A linhagem das células de suporte formam a crista genital, que imediatamente circunda e garante o desenvolvimento das células germinativas, referentes às células de Sartoli no testículo, ou as células granulosas no ovário. As células da linhagem esterodoigênica se diferenciam em células Leydigs em embriões machos e, analogamente, em células teca dos ovários em embriões femininos. Células do estrômalo, tanto em testículos como em ovários, são responsáveis por padronizar os componentes estruturais do órgão, incluindo a produção da matriz extracelular e a formação dos vasos sanguíneos.

A maioria das células do estrômalo não são identificavelmente especializadas entre os dois sexos, com uma notável exceção, as celulas mioide peritubulares dos testículos, que formam a camada que envolve as células Sertoli. Essas células interagem com as células Sertoli para direcionar o desenvolvimento estrutural da corda dos testículos, que dá origem aos túbulos seminíferos do testículo maduro (Skinner et al., 1985). A formação da corda é uma diferença embriológica muito importante no desenvolvimento de ovários e testículos, sendo assim, bem significativo que as células mioides, originadas da migração específica masculina para a gônada, a partir dos mesonefros adjacentes (Martineau et al., 1997), dependam da ação do Sry (Capel et al., 1999).

A Colonização da Crista Genital Pelas Células germinativas PrimordiaisEnquanto as células somáticas da gônada em desenvolvimento se diferenciam a partir tanto do mesêncrima mesonéfrico como do epitélio celômico, as células germinativas primordiais têm uma origem embriológica diferente. As células germinativas primordiais são discerníveis primeiramente como um pequeno grupo de células positivas fosfatase-alcalina aglomeradas no mesoderma extra embrionário, logo após o início da gastrulação, por volta de 7 dpc no rato (Ginsburg et al., 1990). Essa aglomeração de células forma um escudo a partir de rearranjos que ocorrem no próprio embrião, e as células germinativas ficam presumidamente protegidas pela influência de diferenciação dos fatores de crescimento e morfogênese.
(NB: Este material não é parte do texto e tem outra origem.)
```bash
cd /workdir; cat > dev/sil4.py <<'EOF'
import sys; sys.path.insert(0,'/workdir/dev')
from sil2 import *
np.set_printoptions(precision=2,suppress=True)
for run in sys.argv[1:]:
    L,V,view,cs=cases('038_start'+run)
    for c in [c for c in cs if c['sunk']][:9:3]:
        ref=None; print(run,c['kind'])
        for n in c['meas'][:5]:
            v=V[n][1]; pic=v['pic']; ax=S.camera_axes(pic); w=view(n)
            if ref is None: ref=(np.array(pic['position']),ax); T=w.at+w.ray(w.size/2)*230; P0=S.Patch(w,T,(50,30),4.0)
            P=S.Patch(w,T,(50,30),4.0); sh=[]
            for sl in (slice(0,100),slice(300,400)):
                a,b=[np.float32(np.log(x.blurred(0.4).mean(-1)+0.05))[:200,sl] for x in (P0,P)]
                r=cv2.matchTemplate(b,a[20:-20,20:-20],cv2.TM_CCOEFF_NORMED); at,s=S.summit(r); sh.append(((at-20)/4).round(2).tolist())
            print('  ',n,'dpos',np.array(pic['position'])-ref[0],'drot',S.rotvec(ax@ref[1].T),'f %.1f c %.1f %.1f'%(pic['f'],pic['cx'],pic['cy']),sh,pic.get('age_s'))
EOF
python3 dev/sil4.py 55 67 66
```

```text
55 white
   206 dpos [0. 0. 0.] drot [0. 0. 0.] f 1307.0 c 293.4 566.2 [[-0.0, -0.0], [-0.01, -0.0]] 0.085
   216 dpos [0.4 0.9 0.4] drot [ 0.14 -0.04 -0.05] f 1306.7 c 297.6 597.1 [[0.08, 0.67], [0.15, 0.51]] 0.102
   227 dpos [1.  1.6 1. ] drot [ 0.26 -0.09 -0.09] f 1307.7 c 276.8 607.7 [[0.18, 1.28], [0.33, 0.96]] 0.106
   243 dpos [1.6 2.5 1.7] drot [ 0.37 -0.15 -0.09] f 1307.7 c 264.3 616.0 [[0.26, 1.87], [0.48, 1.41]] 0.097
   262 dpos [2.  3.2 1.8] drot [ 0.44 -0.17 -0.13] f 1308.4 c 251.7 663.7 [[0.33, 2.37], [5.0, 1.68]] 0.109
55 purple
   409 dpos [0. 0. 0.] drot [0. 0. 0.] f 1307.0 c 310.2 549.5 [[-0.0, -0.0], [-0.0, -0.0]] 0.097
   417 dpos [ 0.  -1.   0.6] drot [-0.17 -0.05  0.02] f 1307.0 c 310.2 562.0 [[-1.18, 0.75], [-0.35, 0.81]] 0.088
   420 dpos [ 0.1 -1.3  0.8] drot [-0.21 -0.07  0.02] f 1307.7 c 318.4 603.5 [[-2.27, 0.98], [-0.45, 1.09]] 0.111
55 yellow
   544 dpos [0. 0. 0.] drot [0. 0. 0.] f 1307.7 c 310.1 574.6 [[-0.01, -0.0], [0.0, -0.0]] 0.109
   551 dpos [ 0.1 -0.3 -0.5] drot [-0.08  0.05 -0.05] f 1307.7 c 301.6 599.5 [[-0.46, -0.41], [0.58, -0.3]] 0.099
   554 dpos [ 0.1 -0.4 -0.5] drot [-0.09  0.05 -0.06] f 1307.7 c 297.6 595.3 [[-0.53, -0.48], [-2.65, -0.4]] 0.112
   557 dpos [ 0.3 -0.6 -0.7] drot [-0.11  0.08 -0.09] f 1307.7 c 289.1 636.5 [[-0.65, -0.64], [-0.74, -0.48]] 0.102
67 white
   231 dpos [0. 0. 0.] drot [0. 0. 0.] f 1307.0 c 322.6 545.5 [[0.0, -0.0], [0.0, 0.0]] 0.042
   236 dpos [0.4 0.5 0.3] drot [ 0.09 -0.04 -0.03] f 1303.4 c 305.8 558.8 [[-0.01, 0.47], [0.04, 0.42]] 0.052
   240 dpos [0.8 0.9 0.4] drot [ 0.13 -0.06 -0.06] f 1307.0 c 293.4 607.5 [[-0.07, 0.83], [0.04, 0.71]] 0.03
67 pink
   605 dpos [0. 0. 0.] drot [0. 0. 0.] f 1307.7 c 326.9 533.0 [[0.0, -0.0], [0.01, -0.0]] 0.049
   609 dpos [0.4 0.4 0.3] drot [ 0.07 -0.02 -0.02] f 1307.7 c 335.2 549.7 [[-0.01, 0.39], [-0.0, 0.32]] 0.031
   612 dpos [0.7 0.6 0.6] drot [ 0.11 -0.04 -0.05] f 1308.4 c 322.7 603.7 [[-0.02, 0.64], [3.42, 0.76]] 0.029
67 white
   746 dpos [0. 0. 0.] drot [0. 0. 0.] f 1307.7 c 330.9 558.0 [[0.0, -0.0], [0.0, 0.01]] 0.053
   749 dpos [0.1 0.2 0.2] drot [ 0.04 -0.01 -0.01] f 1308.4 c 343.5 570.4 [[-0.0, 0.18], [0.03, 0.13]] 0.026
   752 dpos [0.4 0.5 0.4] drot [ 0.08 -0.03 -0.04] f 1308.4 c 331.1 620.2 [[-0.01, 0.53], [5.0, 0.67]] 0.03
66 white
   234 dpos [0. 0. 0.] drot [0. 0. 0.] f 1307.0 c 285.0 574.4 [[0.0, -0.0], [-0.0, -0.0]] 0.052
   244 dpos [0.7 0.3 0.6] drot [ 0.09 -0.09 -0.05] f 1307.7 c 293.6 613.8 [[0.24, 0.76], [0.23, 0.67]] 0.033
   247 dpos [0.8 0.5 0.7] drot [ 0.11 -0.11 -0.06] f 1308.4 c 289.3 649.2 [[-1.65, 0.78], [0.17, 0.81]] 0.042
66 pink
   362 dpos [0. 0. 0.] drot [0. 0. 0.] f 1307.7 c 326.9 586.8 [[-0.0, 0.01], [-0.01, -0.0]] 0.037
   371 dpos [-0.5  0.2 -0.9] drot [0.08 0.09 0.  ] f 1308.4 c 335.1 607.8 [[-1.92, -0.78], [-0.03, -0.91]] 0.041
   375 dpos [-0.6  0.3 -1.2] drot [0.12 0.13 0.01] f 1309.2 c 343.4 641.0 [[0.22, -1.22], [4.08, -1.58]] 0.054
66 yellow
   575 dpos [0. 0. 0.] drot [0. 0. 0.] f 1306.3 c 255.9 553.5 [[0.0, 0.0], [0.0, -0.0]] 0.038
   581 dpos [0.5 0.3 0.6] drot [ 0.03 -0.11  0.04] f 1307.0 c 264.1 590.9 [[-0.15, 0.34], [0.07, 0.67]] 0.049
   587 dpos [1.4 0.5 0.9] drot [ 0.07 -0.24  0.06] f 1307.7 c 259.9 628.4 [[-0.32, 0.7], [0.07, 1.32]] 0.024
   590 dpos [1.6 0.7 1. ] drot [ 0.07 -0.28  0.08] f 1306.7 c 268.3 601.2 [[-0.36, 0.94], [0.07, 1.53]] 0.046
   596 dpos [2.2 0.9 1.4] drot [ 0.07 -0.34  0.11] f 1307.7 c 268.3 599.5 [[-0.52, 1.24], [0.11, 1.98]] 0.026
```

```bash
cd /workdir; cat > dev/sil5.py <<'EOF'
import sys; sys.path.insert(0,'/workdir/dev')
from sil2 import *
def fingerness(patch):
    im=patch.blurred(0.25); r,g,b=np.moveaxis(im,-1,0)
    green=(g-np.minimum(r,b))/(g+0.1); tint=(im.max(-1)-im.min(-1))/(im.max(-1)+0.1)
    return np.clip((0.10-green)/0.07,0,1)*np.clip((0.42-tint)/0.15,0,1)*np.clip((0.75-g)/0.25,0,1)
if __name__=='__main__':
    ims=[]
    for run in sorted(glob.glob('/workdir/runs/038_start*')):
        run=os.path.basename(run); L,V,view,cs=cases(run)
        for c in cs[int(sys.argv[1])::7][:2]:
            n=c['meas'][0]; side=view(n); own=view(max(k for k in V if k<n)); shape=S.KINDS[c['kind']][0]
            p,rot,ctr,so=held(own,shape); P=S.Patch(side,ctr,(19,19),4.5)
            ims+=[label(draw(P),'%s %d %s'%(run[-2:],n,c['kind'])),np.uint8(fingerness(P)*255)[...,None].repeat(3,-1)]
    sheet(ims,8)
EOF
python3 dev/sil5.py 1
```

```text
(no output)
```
Entre 8,5 e 12 dpc, as células germinativas primordiais migram cranialmente da base do alantoide através do hindgut (origem embrionária do intestino grosso) até o mesoderma do mesonefro, e dali para a gônada. Enquanto este movimento pode ser trazido à tona por rearranjos que moldam todo o embrião, evidências sugerem que o alvo dessas células para a crista genital em desenvolvimento é ativamente controlado por um sinal químico-atrativo (Godin et al., 1990), e é, ao menos parcialmente, dependente do sistema de sinalização c-Kit/Steel (Buehr et al., 1993) e integrins (Anderson et al., 1999). Durante essa migração, a população de células germinativas primordiais prolifera por mitose, milhares das quais atingem a gônada indiferente.

Uma Bifurcação no Caminho: Determinação Sexual e Histogênese do Ovário

Muitas mudanças celulares e estruturais ocorrem no ovário em desenvolvimento entre a aparência inicial da crista genital e a formação dos primeiros folículos reconhecíveis, entre 1 e 3 dias após o parto. Enquanto essas mudanças não são tão rápidas e impactantes como as observadas no testículo em desenvolvimento, elas são, não obstante, importantes para o desenvolvimento e a função apropriada do ovário adulto.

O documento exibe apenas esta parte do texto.